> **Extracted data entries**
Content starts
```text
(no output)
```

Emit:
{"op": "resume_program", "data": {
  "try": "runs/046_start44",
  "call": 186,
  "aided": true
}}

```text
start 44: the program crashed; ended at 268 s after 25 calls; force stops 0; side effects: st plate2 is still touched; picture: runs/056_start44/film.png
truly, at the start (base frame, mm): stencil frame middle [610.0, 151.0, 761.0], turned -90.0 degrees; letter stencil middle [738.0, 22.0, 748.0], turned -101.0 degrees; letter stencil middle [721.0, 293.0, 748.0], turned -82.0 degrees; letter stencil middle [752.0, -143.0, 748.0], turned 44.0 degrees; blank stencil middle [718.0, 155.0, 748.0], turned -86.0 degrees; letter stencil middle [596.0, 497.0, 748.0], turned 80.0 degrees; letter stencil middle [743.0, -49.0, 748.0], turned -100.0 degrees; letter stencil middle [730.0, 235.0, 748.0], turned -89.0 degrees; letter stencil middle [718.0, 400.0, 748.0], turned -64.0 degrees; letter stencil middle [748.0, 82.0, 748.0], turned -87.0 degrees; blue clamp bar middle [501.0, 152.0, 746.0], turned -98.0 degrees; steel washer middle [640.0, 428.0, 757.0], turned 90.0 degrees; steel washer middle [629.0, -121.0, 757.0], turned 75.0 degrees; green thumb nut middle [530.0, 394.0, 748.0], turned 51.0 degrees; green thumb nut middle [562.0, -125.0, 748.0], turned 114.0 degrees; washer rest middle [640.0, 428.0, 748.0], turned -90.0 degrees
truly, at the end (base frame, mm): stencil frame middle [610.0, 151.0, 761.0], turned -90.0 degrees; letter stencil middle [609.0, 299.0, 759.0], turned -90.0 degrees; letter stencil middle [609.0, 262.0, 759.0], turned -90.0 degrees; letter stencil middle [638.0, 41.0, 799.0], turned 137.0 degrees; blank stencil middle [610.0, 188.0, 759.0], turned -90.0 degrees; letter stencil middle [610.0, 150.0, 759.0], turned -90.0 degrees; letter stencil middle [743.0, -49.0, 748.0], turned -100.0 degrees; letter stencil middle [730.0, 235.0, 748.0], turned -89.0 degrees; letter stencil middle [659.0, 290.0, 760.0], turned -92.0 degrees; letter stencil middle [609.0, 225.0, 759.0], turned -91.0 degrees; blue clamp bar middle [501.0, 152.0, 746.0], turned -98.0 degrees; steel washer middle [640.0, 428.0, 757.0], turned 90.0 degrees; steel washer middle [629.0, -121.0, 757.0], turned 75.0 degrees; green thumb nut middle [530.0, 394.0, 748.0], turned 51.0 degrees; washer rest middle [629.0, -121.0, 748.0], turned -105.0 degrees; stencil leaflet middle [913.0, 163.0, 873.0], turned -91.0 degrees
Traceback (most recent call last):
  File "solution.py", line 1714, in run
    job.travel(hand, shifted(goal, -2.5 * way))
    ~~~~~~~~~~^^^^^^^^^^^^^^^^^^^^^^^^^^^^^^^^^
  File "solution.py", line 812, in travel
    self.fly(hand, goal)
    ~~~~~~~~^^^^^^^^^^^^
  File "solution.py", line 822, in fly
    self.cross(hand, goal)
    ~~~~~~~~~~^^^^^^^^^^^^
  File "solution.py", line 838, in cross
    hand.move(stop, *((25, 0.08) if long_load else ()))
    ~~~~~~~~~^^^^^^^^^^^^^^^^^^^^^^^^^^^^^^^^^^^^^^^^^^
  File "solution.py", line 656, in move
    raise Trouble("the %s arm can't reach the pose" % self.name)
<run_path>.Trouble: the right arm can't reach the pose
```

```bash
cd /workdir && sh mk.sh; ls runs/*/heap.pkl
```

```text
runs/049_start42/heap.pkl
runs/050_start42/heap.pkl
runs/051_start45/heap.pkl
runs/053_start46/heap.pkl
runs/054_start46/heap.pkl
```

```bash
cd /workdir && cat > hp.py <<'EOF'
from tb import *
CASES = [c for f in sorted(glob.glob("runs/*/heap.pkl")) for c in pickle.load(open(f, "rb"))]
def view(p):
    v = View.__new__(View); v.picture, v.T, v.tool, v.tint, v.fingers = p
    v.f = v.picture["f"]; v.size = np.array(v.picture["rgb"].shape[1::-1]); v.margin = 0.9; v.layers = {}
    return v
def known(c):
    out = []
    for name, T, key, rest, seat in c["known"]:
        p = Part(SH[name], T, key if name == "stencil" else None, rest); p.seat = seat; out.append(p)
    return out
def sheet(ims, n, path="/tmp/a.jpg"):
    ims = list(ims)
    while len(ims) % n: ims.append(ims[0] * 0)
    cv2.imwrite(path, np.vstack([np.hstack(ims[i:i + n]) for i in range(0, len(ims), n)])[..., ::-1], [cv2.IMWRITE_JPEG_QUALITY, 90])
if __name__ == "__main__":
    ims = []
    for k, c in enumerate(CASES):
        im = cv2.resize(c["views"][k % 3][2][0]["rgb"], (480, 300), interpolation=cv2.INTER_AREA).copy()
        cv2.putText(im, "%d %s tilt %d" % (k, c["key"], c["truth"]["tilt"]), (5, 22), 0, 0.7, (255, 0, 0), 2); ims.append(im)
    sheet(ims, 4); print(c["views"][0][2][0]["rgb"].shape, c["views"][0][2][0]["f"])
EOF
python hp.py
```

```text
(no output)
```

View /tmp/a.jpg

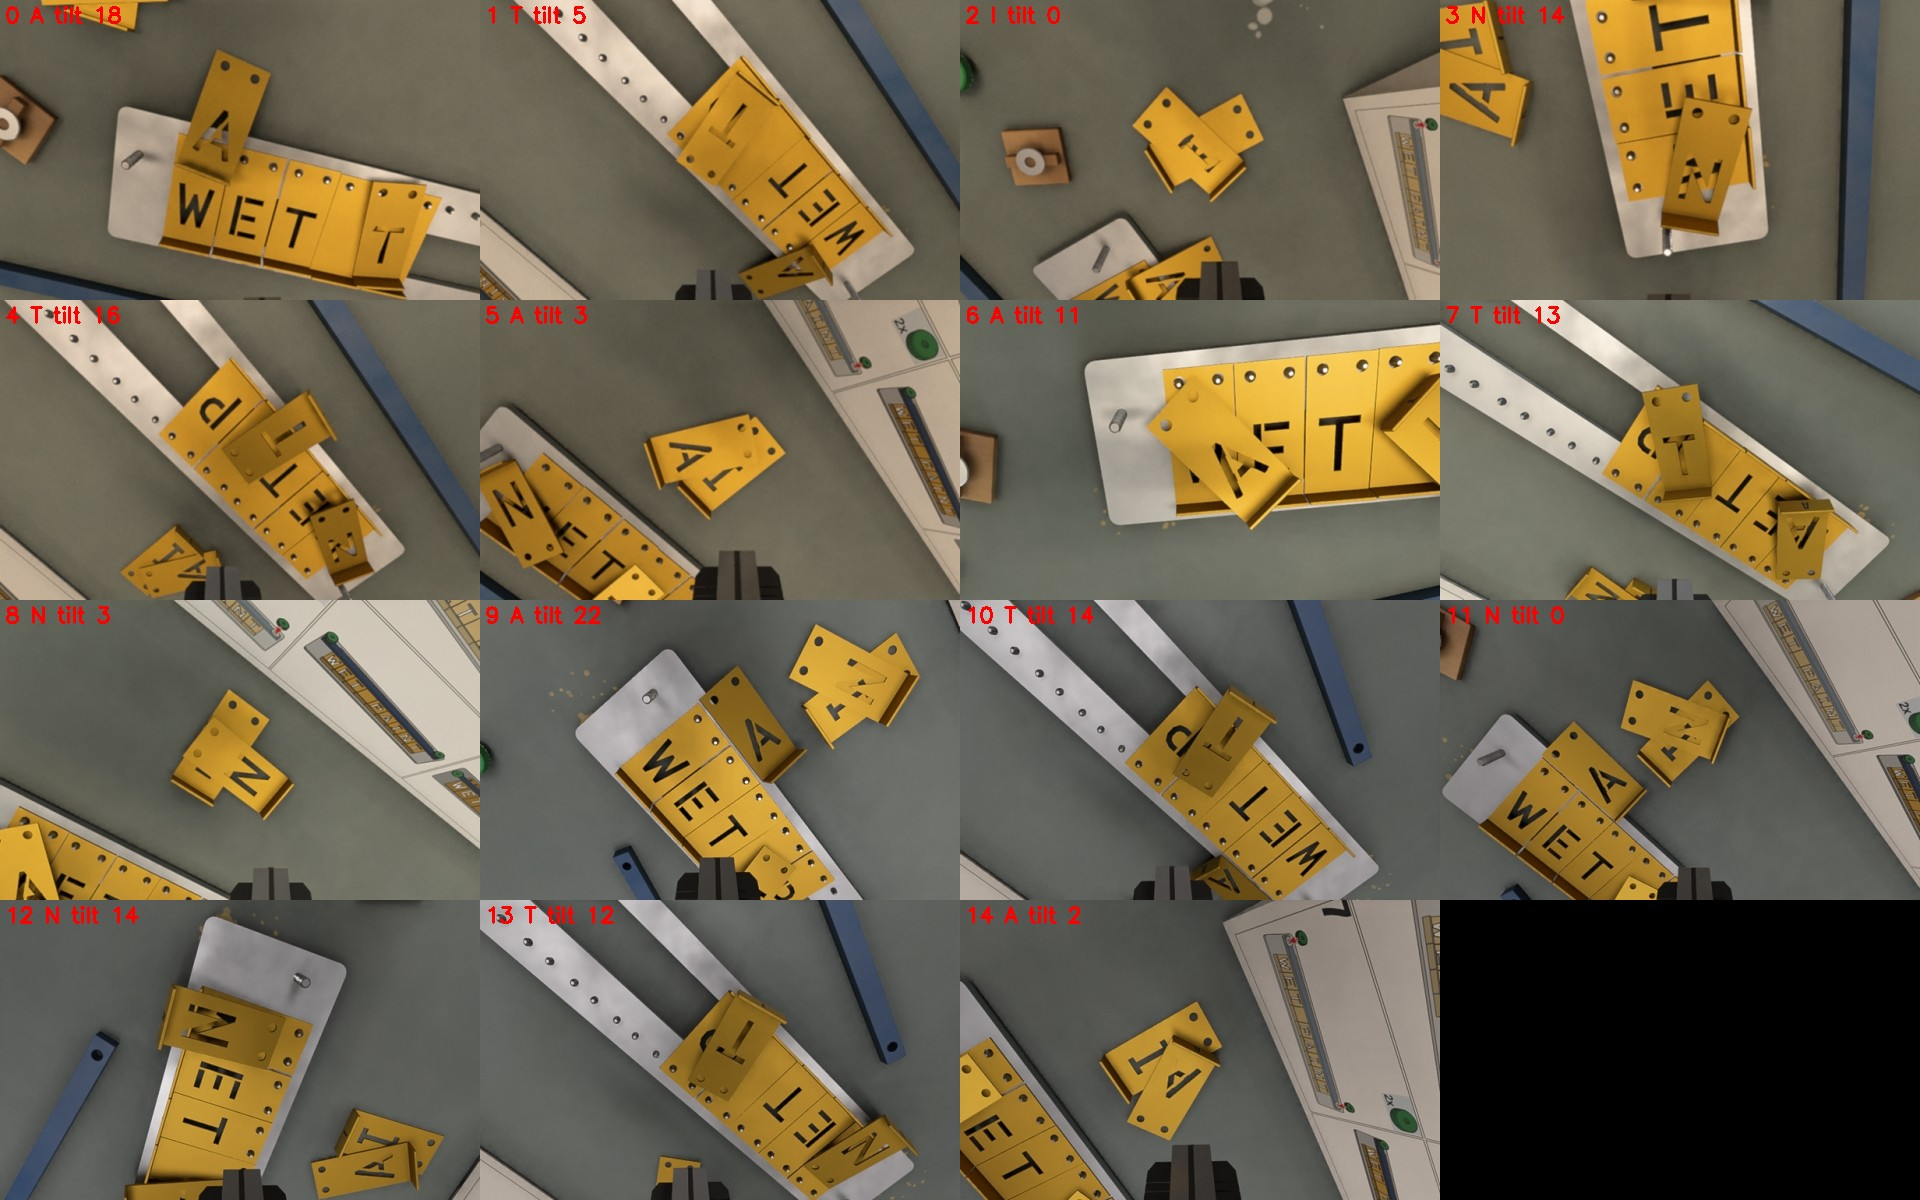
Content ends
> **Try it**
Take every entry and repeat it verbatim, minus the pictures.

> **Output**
```text
(no output)
```

Emit:
{"op": "resume_program", "data": {
  "try": "runs/046_start44",
  "call": 186,
  "aided": true
}}

```text
start 44: the program crashed; ended at 268 s after 25 calls; force stops 0; side effects: st plate2 is still touched; picture: runs/056_start44/film.png
truly, at the start (base frame, mm): stencil frame middle [610.0, 151.0, 761.0], turned -90.0 degrees; letter stencil middle [738.0, 22.0, 748.0], turned -101.0 degrees; letter stencil middle [721.0, 293.0, 748.0], turned -82.0 degrees; letter stencil middle [752.0, -143.0, 748.0], turned 44.0 degrees; blank stencil middle [718.0, 155.0, 748.0], turned -86.0 degrees; letter stencil middle [596.0, 497.0, 748.0], turned 80.0 degrees; letter stencil middle [743.0, -49.0, 748.0], turned -100.0 degrees; letter stencil middle [730.0, 235.0, 748.0], turned -89.0 degrees; letter stencil middle [718.0, 400.0, 748.0], turned -64.0 degrees; letter stencil middle [748.0, 82.0, 748.0], turned -87.0 degrees; blue clamp bar middle [501.0, 152.0, 746.0], turned -98.0 degrees; steel washer middle [640.0, 428.0, 757.0], turned 90.0 degrees; steel washer middle [629.0, -121.0, 757.0], turned 75.0 degrees; green thumb nut middle [530.0, 394.0, 748.0], turned 51.0 degrees; green thumb nut middle [562.0, -125.0, 748.0], turned 114.0 degrees; washer rest middle [640.0, 428.0, 748.0], turned -90.0 degrees
truly, at the end (base frame, mm): stencil frame middle [610.0, 151.0, 761.0], turned -90.0 degrees; letter stencil middle [609.0, 299.0, 759.0], turned -90.0 degrees; letter stencil middle [609.0, 262.0, 759.0], turned -90.0 degrees; letter stencil middle [638.0, 41.0, 799.0], turned 137.0 degrees; blank stencil middle [610.0, 188.0, 759.0], turned -90.0 degrees; letter stencil middle [610.0, 150.0, 759.0], turned -90.0 degrees; letter stencil middle [743.0, -49.0, 748.0], turned -100.0 degrees; letter stencil middle [730.0, 235.0, 748.0], turned -89.0 degrees; letter stencil middle [659.0, 290.0, 760.0], turned -92.0 degrees; letter stencil middle [609.0, 225.0, 759.0], turned -91.0 degrees; blue clamp bar middle [501.0, 152.0, 746.0], turned -98.0 degrees; steel washer middle [640.0, 428.0, 757.0], turned 90.0 degrees; steel washer middle [629.0, -121.0, 757.0], turned 75.0 degrees; green thumb nut middle [530.0, 394.0, 748.0], turned 51.0 degrees; washer rest middle [629.0, -121.0, 748.0], turned -105.0 degrees; stencil leaflet middle [913.0, 163.0, 873.0], turned -91.0 degrees
Traceback (most recent call last):
  File "solution.py", line 1714, in run
    job.travel(hand, shifted(goal, -2.5 * way))
    ~~~~~~~~~~^^^^^^^^^^^^^^^^^^^^^^^^^^^^^^^^^
  File "solution.py", line 812, in travel
    self.fly(hand, goal)
    ~~~~~~~~^^^^^^^^^^^^
  File "solution.py", line 822, in fly
    self.cross(hand, goal)
    ~~~~~~~~~~^^^^^^^^^^^^
  File "solution.py", line 838, in cross
    hand.move(stop, *((25, 0.08) if long_load else ()))
    ~~~~~~~~~^^^^^^^^^^^^^^^^^^^^^^^^^^^^^^^^^^^^^^^^^^
  File "solution.py", line 656, in move
    raise Trouble("the %s arm can't reach the pose" % self.name)
<run_path>.Trouble: the right arm can't reach the pose
```

```bash
cd /workdir && sh mk.sh; ls runs/*/heap.pkl
```

```text
runs/049_start42/heap.pkl
runs/050_start42/heap.pkl
runs/051_start45/heap.pkl
runs/053_start46/heap.pkl
runs/054_start46/heap.pkl
```

```bash
cd /workdir && cat > hp.py <<'EOF'
from tb import *
CASES = [c for f in sorted(glob.glob("runs/*/heap.pkl")) for c in pickle.load(open(f, "rb"))]
def view(p):
    v = View.__new__(View); v.picture, v.T, v.tool, v.tint, v.fingers = p
    v.f = v.picture["f"]; v.size = np.array(v.picture["rgb"].shape[1::-1]); v.margin = 0.9; v.layers = {}
    return v
def known(c):
    out = []
    for name, T, key, rest, seat in c["known"]:
        p = Part(SH[name], T, key if name == "stencil" else None, rest); p.seat = seat; out.append(p)
    return out
def sheet(ims, n, path="/tmp/a.jpg"):
    ims = list(ims)
    while len(ims) % n: ims.append(ims[0] * 0)
    cv2.imwrite(path, np.vstack([np.hstack(ims[i:i + n]) for i in range(0, len(ims), n)])[..., ::-1], [cv2.IMWRITE_JPEG_QUALITY, 90])
if __name__ == "__main__":
    ims = []
    for k, c in enumerate(CASES):
        im = cv2.resize(c["views"][k % 3][2][0]["rgb"], (480, 300), interpolation=cv2.INTER_AREA).copy()
        cv2.putText(im, "%d %s tilt %d" % (k, c["key"], c["truth"]["tilt"]), (5, 22), 0, 0.7, (255, 0, 0), 2); ims.append(im)
    sheet(ims, 4); print(c["views"][0][2][0]["rgb"].shape, c["views"][0][2][0]["f"])
EOF
python hp.py
```

```text
(no output)
```

View /tmp/a.jpg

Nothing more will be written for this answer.